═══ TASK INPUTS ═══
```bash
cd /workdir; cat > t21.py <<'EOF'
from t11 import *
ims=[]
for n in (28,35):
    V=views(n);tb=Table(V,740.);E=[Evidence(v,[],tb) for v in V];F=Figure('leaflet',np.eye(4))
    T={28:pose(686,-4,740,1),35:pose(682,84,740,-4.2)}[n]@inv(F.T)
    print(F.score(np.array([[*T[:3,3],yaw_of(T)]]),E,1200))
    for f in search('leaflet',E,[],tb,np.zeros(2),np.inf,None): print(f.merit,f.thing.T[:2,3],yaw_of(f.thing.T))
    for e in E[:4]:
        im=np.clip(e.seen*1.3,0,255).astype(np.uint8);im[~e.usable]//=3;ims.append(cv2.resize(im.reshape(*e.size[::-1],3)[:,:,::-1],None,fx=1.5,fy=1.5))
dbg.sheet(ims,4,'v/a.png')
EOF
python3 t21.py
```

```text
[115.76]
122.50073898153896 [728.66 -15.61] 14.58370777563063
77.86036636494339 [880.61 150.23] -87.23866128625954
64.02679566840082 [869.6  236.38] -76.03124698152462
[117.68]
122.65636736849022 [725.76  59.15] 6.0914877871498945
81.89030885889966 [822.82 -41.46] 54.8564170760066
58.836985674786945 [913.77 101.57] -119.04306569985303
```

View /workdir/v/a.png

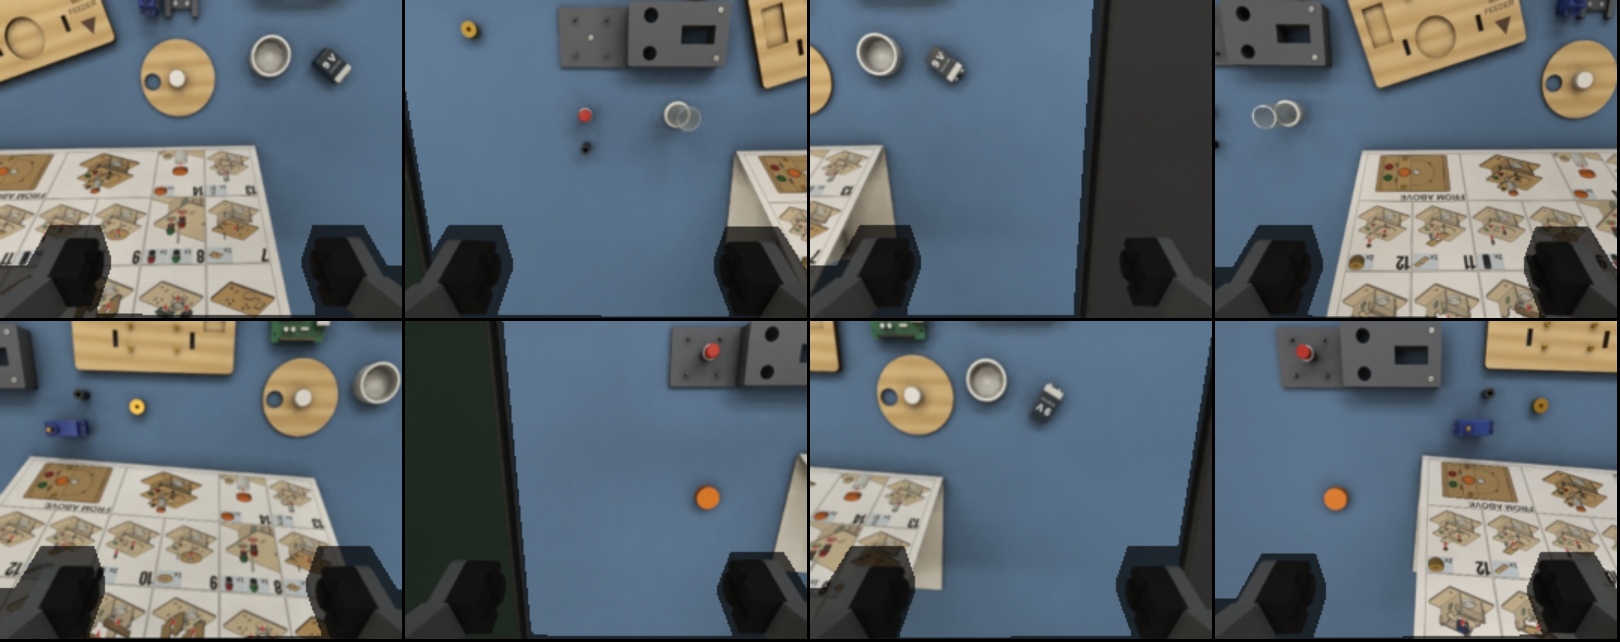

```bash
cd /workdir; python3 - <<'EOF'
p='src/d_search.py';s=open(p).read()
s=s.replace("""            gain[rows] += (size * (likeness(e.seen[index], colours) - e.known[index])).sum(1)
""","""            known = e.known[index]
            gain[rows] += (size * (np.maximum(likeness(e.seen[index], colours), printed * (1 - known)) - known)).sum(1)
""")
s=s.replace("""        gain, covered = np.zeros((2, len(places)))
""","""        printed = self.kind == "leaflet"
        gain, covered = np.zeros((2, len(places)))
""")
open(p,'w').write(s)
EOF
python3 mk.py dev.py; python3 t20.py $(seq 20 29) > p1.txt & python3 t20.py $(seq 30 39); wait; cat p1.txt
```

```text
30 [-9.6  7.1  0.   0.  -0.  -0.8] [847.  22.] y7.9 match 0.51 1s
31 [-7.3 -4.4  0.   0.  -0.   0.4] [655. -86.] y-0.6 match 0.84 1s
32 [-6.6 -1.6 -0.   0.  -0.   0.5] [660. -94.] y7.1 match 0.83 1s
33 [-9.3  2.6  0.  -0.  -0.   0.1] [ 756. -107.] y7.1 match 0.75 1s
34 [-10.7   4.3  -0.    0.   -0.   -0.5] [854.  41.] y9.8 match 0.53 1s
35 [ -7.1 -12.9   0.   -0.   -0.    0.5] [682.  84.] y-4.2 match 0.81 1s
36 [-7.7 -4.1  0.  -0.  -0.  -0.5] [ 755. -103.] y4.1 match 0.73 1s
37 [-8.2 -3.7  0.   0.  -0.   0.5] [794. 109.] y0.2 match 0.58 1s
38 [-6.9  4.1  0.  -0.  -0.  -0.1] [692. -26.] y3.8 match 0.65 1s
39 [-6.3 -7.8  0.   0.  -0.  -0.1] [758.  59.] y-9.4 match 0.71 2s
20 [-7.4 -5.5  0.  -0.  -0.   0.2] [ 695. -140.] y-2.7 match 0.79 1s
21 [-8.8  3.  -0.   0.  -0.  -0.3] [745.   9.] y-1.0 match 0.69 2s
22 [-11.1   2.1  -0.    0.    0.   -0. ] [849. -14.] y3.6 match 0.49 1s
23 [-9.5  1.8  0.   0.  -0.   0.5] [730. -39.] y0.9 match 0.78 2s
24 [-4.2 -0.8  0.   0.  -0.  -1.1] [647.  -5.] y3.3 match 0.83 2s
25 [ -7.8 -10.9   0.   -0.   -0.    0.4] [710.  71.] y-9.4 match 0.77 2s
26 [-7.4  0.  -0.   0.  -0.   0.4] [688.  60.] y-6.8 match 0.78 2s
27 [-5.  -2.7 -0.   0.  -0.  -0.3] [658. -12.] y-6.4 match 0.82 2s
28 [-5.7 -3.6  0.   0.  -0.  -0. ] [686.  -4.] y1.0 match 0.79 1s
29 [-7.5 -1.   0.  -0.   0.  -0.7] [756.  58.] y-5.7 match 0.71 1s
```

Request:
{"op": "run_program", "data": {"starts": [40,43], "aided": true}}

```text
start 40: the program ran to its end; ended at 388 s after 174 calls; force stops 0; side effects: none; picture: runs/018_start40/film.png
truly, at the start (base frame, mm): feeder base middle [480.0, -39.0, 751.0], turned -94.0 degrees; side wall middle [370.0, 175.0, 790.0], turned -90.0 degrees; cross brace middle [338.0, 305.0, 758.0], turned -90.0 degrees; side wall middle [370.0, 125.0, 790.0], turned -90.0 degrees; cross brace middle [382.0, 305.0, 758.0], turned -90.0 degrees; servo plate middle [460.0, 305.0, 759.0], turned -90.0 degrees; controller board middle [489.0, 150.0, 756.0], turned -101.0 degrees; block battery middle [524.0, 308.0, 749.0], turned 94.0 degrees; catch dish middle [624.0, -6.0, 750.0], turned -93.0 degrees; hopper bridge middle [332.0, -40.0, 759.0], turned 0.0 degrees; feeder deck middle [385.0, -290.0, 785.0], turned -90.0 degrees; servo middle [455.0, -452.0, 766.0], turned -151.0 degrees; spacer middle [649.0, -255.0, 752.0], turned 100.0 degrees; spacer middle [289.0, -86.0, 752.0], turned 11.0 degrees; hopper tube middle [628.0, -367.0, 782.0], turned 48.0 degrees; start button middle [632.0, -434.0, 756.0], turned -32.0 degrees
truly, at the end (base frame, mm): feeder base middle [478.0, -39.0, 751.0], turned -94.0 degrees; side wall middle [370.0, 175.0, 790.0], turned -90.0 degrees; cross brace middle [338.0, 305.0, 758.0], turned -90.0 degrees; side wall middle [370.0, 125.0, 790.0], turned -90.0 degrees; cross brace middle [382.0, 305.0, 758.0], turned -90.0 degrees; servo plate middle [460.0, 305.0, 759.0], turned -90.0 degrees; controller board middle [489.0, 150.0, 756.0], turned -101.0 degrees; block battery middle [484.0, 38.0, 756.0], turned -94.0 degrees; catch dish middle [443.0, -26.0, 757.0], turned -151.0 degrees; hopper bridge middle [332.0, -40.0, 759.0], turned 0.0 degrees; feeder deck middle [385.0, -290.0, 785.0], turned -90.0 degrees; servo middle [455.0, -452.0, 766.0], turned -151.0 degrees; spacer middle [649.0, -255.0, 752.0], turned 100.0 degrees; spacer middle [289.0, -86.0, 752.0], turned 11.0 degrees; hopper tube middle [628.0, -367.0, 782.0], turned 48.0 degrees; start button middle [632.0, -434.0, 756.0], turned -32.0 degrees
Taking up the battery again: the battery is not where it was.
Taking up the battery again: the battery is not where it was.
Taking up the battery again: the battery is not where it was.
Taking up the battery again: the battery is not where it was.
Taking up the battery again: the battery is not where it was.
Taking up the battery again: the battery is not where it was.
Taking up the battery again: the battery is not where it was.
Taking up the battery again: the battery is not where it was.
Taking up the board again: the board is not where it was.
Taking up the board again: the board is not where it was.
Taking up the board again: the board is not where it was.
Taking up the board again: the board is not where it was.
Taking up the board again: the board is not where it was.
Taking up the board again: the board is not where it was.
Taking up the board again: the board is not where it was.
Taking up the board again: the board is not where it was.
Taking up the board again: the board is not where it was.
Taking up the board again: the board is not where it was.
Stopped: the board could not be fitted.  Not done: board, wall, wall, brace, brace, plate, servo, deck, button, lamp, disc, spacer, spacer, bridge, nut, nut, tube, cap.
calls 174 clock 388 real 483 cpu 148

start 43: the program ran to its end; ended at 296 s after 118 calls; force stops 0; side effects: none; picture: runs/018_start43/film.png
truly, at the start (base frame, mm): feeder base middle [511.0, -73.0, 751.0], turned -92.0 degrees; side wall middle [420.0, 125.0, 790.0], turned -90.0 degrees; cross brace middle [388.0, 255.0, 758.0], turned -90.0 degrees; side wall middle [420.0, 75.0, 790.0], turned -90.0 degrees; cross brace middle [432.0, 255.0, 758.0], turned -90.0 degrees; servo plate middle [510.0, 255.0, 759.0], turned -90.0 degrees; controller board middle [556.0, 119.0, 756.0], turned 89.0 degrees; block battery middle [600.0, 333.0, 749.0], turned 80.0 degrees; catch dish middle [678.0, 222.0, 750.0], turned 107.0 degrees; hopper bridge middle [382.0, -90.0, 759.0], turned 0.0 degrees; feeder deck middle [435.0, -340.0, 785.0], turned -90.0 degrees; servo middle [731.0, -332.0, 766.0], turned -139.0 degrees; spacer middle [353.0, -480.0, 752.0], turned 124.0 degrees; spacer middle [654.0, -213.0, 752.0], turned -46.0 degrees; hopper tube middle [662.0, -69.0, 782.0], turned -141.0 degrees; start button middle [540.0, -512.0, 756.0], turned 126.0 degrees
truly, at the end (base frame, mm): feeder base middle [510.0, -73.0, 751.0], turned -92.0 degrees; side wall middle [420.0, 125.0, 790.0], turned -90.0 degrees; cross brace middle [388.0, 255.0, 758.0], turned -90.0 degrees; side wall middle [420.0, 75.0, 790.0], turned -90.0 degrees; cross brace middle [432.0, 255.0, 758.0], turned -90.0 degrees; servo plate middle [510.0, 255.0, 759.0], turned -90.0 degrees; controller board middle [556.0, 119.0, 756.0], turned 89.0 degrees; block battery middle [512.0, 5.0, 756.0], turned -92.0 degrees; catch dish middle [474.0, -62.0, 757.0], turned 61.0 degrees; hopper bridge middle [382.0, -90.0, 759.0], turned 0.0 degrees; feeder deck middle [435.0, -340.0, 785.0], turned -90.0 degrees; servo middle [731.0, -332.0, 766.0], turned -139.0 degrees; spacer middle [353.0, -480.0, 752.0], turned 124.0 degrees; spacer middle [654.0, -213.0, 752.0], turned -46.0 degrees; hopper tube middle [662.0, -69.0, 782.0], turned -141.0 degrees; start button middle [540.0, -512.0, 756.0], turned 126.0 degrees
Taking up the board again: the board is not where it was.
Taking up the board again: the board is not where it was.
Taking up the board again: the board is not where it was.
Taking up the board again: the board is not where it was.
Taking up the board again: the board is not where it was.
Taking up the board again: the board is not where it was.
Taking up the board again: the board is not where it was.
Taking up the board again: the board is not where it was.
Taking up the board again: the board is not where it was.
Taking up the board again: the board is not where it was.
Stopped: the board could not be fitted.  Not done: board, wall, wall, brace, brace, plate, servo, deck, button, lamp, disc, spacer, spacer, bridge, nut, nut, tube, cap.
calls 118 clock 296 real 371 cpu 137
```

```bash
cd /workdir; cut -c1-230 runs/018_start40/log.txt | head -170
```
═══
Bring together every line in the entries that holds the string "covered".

s=s.replace("""        gain, covered = np.zeros((2, len(places)))
        gain, covered = np.zeros((2, len(places)))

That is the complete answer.